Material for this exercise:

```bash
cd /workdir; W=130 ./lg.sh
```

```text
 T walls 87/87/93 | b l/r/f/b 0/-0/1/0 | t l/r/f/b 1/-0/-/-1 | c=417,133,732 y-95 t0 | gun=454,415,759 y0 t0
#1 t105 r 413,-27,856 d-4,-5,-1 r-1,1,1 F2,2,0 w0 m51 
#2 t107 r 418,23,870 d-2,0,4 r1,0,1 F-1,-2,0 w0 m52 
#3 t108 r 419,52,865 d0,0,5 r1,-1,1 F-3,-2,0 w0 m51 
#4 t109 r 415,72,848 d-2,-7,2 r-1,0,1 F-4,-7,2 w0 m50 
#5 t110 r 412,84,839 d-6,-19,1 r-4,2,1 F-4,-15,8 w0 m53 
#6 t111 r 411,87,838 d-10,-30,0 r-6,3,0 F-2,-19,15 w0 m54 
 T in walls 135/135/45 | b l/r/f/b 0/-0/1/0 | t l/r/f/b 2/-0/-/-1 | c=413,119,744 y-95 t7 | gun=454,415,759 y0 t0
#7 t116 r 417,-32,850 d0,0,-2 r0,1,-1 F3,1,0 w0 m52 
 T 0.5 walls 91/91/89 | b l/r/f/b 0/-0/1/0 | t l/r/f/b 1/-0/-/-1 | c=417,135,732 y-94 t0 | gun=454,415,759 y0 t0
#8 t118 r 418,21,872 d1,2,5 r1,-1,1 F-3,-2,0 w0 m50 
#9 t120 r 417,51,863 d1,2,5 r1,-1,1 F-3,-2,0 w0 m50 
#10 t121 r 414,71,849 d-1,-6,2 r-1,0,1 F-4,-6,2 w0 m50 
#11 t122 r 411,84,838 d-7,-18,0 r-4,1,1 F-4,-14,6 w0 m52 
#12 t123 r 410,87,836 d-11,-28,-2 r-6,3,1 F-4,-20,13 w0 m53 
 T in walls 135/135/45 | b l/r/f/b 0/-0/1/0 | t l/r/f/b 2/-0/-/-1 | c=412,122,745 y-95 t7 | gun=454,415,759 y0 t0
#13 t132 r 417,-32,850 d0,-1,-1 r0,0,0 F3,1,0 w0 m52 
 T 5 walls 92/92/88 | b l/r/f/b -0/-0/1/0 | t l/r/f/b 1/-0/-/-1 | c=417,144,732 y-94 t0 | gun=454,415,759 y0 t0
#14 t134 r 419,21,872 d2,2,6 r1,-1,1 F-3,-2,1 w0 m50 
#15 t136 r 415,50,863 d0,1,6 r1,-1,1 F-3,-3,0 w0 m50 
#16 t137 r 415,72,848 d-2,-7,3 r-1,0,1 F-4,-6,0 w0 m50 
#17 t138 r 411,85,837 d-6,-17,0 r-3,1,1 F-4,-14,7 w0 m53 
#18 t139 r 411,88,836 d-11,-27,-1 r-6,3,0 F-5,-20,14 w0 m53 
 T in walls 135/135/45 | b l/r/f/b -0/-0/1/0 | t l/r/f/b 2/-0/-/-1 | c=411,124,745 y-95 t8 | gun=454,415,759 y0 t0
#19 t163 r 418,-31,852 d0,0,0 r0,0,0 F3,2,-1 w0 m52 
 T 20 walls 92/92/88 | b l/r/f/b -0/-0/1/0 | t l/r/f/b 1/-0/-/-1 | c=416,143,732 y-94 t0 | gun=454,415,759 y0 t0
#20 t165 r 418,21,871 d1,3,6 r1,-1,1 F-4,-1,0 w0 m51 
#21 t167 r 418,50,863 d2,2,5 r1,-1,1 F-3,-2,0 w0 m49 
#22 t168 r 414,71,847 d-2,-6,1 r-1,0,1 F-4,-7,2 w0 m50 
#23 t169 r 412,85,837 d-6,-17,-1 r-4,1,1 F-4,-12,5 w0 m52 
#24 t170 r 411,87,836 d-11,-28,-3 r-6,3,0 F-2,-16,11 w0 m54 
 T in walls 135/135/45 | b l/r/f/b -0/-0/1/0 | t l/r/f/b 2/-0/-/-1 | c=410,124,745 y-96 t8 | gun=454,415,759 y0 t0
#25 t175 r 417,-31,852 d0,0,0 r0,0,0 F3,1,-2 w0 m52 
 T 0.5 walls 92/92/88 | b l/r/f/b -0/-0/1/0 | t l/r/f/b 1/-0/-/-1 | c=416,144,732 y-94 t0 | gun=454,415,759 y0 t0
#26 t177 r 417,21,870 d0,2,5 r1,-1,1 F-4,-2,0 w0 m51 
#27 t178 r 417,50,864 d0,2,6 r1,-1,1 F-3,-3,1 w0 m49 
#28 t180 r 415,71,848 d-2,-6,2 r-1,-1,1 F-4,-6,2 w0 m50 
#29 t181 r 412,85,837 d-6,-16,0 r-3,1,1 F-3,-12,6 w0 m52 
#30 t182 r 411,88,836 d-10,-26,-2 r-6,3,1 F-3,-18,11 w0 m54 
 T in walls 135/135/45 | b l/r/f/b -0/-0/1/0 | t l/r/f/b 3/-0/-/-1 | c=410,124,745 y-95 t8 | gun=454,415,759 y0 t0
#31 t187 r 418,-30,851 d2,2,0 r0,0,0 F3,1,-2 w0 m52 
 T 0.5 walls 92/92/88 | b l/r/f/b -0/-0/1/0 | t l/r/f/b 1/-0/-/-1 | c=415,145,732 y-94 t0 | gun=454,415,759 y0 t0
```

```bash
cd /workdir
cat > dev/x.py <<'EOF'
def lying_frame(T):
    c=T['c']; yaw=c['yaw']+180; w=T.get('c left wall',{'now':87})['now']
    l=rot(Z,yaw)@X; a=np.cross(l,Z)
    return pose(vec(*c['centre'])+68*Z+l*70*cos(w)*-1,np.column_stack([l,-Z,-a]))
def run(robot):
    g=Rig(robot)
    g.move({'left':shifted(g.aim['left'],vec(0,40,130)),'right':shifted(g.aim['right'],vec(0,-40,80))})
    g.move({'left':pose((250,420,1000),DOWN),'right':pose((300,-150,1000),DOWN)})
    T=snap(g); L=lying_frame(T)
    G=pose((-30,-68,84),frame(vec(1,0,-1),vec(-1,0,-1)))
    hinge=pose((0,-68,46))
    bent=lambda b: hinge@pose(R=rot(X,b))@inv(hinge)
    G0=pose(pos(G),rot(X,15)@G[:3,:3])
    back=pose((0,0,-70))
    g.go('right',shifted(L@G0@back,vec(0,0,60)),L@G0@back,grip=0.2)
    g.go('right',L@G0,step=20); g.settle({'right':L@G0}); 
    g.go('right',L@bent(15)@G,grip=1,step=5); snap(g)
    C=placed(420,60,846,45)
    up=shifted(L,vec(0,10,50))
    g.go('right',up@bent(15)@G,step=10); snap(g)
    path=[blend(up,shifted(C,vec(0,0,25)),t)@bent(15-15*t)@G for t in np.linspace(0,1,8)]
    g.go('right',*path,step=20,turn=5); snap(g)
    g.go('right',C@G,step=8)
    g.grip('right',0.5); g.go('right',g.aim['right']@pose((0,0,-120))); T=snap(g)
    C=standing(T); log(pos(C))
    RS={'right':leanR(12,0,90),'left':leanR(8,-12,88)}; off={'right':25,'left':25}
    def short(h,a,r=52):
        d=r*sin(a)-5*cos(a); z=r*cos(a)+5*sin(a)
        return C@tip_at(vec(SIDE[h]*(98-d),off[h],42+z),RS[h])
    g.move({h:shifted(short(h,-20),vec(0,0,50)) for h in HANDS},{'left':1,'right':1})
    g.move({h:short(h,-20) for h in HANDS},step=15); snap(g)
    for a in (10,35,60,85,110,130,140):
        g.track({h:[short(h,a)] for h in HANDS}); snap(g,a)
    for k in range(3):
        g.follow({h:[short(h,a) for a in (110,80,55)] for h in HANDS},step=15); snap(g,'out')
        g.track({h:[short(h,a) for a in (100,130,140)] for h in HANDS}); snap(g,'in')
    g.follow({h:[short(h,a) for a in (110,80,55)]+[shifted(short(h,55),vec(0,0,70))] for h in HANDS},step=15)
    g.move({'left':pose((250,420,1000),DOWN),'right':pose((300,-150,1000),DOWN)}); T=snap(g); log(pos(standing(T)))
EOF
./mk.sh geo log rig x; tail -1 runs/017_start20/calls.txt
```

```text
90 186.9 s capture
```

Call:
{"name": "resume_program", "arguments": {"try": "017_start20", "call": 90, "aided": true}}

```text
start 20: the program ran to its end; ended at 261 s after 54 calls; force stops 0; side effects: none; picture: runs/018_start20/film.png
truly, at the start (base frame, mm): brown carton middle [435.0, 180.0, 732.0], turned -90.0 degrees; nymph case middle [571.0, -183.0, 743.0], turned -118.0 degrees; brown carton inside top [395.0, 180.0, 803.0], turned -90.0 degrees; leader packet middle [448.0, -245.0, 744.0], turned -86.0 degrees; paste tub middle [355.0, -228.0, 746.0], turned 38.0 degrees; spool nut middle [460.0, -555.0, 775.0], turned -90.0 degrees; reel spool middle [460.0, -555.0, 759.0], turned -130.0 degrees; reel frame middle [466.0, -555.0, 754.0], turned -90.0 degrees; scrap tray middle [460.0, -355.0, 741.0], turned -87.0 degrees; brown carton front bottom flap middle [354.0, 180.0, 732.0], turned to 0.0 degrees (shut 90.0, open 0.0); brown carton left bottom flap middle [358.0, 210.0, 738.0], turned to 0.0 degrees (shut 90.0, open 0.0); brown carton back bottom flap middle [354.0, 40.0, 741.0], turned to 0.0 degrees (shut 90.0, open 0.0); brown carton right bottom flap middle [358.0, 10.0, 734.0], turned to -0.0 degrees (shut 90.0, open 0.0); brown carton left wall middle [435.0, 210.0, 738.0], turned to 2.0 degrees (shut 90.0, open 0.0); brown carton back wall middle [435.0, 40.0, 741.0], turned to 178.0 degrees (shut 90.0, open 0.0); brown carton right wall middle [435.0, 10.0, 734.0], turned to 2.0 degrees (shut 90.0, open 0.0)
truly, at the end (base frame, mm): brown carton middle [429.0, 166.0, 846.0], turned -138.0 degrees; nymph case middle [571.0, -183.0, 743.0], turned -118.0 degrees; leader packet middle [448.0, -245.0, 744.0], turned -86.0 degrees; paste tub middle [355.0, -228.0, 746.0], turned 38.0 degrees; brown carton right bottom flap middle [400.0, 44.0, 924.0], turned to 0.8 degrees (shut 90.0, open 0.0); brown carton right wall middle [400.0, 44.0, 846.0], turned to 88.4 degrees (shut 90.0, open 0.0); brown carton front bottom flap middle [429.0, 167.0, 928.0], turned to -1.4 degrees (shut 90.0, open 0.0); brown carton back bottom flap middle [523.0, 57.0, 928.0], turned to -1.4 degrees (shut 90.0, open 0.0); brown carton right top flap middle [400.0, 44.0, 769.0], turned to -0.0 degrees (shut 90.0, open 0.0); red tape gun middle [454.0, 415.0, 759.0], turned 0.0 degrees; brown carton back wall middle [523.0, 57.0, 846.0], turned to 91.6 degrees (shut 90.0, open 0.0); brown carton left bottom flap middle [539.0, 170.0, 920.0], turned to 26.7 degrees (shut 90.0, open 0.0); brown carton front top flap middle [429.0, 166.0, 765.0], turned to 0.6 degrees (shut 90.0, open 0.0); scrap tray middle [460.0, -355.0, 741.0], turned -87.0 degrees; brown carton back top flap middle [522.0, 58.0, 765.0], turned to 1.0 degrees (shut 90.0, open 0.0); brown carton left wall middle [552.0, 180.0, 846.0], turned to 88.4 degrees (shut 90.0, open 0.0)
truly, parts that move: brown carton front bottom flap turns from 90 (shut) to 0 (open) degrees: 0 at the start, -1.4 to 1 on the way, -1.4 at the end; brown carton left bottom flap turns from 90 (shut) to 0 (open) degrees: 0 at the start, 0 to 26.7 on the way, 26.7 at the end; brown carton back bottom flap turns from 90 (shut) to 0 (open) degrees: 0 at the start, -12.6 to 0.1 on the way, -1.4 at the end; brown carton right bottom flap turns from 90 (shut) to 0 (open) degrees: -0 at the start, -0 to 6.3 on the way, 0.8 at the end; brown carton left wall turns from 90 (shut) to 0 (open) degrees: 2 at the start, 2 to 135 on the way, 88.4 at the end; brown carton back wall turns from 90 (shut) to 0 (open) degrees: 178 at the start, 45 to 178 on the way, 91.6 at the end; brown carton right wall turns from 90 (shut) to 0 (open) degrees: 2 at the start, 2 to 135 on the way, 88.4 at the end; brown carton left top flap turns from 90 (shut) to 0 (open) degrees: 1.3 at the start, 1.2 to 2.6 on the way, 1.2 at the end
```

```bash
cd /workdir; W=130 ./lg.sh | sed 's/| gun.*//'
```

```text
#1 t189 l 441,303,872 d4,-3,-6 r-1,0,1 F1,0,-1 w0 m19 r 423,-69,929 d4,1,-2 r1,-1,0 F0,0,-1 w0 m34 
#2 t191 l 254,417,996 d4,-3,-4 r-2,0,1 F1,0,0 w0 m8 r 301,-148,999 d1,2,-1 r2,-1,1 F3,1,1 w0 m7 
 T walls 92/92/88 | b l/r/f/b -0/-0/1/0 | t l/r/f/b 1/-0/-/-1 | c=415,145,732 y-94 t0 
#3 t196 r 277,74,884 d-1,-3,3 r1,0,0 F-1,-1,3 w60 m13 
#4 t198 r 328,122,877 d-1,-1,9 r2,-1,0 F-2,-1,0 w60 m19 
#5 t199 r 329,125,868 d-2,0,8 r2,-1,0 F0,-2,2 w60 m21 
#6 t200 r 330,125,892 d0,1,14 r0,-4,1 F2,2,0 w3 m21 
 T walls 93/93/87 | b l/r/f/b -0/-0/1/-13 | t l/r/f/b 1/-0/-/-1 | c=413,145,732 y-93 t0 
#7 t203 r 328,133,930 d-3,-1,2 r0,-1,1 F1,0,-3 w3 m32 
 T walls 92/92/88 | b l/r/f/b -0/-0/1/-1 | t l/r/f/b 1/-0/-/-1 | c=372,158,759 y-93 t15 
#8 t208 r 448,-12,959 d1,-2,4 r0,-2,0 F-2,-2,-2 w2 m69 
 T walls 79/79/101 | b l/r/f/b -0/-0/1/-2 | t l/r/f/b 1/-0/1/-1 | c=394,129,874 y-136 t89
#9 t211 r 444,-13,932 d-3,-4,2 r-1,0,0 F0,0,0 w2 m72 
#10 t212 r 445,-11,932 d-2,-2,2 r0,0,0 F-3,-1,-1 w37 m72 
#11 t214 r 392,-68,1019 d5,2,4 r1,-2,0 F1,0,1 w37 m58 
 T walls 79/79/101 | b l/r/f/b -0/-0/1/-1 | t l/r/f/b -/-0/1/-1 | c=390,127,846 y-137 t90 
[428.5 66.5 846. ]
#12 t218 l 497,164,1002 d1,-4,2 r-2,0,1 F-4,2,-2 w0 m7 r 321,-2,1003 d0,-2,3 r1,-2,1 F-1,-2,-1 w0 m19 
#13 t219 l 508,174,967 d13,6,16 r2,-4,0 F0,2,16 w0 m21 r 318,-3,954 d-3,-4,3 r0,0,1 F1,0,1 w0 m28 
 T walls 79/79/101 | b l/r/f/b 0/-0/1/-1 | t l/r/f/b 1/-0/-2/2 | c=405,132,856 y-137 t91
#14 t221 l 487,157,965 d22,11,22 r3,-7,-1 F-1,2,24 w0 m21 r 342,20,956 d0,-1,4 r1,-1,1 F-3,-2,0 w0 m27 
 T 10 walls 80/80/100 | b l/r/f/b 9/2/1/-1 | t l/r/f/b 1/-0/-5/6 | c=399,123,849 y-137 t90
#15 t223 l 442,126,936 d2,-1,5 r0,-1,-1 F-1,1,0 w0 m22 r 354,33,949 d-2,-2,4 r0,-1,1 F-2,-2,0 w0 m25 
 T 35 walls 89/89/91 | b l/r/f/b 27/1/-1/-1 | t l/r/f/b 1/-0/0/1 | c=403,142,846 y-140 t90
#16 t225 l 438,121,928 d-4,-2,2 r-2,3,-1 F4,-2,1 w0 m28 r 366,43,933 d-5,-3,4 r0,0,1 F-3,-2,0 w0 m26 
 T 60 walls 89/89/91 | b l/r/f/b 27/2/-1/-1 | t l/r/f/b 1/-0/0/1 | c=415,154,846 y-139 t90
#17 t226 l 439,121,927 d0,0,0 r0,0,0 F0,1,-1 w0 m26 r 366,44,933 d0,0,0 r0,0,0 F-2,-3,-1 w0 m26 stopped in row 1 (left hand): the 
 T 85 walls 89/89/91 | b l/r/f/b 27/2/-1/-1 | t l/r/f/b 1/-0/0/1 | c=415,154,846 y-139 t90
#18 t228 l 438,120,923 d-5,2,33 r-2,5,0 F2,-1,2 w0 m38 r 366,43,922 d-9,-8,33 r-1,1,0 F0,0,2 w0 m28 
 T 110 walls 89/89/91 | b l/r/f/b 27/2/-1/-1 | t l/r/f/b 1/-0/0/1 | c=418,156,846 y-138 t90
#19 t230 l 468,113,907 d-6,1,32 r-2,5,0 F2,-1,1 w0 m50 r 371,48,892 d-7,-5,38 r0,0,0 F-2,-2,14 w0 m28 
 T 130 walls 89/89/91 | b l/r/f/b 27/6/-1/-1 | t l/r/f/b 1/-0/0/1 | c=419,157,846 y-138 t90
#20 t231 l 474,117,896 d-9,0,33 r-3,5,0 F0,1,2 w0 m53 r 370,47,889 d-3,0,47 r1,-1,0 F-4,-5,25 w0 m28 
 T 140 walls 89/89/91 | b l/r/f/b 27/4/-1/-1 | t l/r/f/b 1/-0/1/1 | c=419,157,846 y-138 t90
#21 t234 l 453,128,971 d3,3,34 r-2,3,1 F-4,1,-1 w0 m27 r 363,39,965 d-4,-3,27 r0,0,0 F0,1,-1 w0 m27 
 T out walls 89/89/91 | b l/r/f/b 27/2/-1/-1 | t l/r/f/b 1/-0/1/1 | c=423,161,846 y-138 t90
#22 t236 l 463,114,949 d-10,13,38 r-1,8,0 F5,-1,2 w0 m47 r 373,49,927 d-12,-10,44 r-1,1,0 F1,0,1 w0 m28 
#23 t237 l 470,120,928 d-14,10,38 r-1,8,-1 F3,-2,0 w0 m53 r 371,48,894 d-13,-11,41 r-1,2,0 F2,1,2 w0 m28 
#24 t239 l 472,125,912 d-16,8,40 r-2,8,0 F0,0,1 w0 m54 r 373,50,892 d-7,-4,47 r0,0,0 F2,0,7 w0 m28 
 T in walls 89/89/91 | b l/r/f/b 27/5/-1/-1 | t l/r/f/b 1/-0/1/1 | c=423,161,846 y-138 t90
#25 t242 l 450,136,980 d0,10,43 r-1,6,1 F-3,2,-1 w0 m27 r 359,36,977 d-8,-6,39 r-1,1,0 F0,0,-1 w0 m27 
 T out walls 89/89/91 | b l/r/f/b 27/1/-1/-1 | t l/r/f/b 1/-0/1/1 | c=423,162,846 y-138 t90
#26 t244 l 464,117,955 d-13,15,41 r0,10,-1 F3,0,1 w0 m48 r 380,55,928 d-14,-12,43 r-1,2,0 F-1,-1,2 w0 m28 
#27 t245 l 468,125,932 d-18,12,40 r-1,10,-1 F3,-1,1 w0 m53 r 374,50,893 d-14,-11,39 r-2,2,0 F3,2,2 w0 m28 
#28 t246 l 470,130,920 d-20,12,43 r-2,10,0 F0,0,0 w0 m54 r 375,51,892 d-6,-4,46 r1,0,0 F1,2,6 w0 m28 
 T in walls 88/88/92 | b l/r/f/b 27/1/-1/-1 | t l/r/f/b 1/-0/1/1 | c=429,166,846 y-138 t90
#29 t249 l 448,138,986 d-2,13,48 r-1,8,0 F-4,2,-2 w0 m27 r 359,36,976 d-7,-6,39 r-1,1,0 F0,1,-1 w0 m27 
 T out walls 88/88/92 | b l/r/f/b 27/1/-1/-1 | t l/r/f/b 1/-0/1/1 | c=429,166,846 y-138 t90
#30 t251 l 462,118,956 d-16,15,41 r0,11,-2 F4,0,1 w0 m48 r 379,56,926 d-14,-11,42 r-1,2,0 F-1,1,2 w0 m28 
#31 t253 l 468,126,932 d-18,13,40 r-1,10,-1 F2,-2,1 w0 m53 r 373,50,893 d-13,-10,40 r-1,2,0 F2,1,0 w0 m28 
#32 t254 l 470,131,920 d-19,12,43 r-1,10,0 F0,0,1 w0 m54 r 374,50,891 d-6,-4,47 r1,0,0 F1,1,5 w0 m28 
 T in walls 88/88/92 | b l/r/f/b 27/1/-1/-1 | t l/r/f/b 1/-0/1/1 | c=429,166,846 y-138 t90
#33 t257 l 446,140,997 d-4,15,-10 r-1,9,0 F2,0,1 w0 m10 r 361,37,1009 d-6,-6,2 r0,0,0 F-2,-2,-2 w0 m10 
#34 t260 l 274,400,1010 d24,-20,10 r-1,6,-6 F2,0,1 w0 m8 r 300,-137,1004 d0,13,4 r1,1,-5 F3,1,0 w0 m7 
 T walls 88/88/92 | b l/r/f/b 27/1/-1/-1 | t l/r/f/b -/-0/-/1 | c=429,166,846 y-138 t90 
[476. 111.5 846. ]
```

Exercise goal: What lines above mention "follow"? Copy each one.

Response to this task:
        g.follow({h:[short(h,a) for a in (110,80,55)] for h in HANDS},step=15); snap(g,'out')
    g.follow({h:[short(h,a) for a in (110,80,55)]+[shifted(short(h,55),vec(0,0,70))] for h in HANDS},step=15)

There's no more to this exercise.